Alguns arqueólogos acreditam que os tesouros do local podem rivalizar com o complexo da pirâmide de Gizé, no Egito, uma vez devidamente explorado.
A capital suméria ostentava estradas pavimentadas, avenidas arborizadas, escolas, poetas, escribas e impressionantes obras de arte e arquitetura do tipo descoberto por Woolley e sua equipe.
Acredita-se que o zigurate tivesse cerca de 26 metros (85 pés) de altura durante seu apogeu. Mas o topo da estrutura foi derrubado e hoje tem 17 metros, com base de 62 metros por 43 metros. As paredes inclinam-se gradualmente para dentro, com um nível superior medindo 20 por 11 metros.

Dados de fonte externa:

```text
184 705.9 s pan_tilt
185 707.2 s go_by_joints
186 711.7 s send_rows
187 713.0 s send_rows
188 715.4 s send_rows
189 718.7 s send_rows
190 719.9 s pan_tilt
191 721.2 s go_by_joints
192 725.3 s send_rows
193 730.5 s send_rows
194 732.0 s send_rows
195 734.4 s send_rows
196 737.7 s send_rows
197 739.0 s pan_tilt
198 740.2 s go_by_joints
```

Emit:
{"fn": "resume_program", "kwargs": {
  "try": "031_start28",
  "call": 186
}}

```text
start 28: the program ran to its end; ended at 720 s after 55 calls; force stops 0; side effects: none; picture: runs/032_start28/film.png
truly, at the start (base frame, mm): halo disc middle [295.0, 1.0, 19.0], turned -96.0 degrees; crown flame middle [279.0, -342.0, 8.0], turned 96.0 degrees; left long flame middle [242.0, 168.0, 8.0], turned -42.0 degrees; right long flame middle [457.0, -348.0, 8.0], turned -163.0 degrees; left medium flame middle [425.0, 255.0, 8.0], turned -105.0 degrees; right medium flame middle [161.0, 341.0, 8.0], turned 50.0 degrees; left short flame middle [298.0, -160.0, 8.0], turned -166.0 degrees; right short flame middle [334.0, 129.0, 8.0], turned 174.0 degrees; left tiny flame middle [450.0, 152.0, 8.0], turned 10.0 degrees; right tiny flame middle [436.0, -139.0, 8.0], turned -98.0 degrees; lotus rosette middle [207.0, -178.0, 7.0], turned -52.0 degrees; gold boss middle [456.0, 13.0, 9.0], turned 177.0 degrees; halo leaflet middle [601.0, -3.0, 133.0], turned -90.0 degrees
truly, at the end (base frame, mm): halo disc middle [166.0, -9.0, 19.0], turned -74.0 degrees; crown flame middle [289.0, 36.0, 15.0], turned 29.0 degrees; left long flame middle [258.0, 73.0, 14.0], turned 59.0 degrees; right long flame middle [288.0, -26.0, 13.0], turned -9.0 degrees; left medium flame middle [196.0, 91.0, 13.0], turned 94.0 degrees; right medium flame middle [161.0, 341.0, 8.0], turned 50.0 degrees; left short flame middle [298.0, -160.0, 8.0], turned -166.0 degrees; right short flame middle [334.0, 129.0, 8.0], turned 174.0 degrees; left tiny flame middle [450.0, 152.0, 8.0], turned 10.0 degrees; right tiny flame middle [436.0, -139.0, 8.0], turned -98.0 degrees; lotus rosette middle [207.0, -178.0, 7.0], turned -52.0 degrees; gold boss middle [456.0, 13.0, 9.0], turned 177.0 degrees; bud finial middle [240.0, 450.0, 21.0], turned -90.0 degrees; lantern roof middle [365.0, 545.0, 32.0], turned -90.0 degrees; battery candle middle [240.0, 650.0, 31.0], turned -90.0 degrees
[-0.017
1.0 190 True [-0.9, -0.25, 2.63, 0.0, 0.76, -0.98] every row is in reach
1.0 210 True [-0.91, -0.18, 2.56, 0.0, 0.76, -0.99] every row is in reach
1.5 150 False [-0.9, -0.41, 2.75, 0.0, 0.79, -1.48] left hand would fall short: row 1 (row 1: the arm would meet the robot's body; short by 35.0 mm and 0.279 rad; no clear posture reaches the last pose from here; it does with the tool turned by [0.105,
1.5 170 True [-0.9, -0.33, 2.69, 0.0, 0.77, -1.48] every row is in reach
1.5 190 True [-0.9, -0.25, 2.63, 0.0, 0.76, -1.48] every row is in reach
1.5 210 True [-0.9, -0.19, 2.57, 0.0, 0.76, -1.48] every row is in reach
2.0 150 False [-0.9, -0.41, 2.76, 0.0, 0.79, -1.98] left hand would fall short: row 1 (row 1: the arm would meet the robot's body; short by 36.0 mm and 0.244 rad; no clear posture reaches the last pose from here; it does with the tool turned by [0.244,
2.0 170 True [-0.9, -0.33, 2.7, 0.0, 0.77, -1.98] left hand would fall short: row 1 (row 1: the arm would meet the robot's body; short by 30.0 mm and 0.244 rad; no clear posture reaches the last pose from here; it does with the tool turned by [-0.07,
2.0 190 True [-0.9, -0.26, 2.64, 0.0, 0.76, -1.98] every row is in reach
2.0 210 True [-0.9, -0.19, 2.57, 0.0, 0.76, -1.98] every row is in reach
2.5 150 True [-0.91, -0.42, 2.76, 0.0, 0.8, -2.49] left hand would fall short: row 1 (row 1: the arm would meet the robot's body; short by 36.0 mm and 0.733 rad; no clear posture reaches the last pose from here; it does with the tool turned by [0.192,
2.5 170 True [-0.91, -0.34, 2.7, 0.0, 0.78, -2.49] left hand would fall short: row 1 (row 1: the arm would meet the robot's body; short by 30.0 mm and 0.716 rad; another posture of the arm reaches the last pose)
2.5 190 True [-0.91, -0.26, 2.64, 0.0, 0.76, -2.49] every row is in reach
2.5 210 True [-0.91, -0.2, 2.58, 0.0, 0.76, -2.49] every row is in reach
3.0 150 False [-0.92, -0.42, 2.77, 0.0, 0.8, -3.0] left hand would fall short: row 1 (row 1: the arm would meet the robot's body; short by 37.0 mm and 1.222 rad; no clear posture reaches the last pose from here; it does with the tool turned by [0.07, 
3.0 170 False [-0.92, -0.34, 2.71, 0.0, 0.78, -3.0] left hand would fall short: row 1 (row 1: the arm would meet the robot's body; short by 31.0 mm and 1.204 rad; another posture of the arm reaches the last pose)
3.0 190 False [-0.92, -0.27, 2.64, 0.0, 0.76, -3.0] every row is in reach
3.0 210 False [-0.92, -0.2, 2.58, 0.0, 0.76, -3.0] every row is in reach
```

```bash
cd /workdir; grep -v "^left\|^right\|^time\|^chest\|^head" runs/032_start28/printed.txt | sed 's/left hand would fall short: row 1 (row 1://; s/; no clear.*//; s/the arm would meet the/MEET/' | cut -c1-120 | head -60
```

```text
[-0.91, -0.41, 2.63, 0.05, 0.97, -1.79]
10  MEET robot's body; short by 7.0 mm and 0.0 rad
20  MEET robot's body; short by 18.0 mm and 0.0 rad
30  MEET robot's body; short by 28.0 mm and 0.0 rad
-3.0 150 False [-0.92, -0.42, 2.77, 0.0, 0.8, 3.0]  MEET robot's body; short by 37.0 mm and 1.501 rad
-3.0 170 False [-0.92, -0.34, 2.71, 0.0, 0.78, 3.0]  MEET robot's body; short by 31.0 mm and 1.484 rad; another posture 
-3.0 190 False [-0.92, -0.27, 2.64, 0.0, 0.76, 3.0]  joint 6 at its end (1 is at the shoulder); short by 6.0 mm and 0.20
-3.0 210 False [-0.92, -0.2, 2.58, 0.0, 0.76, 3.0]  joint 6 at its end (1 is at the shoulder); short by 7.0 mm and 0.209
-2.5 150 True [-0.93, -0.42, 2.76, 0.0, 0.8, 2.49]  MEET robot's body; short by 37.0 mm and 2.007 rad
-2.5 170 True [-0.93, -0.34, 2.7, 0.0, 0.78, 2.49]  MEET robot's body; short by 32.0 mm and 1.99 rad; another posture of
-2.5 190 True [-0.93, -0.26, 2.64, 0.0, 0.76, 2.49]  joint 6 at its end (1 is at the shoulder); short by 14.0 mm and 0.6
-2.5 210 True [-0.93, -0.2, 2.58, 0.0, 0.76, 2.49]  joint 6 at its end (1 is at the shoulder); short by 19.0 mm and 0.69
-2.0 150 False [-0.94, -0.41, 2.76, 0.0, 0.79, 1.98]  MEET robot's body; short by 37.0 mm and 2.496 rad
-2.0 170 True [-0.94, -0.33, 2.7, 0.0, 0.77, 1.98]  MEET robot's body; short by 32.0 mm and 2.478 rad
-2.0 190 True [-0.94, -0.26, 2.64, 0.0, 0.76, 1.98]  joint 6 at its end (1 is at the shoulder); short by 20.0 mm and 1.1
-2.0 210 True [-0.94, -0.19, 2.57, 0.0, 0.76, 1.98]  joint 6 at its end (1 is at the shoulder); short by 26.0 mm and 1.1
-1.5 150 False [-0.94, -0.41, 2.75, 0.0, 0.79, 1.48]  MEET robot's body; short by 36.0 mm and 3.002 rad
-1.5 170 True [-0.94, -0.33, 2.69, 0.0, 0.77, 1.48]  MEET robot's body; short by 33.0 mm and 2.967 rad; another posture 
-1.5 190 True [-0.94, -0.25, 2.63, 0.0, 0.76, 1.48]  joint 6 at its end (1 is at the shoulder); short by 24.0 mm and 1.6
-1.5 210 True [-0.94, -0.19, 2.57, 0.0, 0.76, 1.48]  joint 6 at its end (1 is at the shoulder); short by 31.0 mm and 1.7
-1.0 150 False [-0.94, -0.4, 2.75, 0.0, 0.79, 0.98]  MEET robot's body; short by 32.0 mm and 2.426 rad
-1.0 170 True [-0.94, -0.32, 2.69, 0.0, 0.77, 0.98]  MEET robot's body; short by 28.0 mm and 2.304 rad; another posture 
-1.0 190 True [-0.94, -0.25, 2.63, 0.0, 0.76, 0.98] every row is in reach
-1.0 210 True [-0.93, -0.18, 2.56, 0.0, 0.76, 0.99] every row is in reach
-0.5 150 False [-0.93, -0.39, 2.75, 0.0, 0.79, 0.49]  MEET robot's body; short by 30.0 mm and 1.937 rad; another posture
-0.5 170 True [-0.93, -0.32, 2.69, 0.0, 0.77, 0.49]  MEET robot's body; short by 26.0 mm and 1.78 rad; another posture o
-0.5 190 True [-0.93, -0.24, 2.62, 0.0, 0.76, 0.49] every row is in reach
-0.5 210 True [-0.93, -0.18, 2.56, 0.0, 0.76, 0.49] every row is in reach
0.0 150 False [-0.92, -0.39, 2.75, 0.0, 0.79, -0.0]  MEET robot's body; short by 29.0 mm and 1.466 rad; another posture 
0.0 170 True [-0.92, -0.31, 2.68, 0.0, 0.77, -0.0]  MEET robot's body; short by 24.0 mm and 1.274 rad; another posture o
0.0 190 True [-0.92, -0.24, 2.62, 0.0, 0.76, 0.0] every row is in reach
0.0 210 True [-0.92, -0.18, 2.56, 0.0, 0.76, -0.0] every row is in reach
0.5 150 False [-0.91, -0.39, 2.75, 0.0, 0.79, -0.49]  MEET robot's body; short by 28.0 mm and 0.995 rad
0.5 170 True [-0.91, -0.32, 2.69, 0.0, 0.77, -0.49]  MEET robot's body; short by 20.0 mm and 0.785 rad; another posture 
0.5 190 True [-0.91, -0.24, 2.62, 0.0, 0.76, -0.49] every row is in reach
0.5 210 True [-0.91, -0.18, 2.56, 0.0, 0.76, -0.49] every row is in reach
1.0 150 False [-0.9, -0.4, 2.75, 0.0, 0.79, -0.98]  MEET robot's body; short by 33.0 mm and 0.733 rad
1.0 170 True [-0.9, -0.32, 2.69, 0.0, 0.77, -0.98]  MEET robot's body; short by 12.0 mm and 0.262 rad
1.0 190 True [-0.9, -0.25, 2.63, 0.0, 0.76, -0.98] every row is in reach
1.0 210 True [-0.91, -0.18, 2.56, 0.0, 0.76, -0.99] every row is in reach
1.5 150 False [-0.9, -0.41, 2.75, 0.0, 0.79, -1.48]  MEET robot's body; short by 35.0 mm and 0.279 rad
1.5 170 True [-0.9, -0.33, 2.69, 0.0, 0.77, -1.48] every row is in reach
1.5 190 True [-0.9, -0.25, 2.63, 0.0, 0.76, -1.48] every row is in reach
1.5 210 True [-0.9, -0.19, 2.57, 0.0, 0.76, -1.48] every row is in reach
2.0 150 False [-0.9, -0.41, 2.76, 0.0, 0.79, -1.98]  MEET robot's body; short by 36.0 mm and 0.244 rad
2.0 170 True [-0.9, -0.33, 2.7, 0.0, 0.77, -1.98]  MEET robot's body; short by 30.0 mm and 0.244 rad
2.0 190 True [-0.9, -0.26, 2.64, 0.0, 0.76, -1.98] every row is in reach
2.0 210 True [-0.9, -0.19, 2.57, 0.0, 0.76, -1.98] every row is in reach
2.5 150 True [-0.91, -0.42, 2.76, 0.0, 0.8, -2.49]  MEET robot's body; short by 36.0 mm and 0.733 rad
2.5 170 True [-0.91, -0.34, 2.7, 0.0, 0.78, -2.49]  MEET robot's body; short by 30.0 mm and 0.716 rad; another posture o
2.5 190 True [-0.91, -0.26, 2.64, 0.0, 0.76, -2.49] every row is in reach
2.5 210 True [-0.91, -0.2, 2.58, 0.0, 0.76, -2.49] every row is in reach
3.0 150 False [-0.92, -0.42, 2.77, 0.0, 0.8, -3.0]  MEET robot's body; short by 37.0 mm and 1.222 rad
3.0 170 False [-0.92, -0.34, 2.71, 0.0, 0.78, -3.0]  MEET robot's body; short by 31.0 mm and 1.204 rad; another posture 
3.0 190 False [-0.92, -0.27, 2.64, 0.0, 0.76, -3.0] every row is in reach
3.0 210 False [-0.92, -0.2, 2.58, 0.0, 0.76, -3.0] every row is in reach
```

Após a destituição do ex-presidente Saddam Hussein, o local de oito quilômetros quadrados caiu dentro de uma área restrita perto de um aeroporto militar dos Estados Unidos por alguns anos. Ele acabou sendo devolvido às autoridades iraquianas em 2009.
A visita do Papa Francisco atendeu a um desejo outrora mantido pelo falecido Papa João Paulo II de visitar o local. Uma viagem planejada em 2000 foi cancelada por motivos de segurança.
Um local visitado por Francis no sábado é um amplo complexo composto por 27 quartos e cinco pátios conhecidos como a casa de Abraão, embora seja provável que tenha sido um complexo administrativo.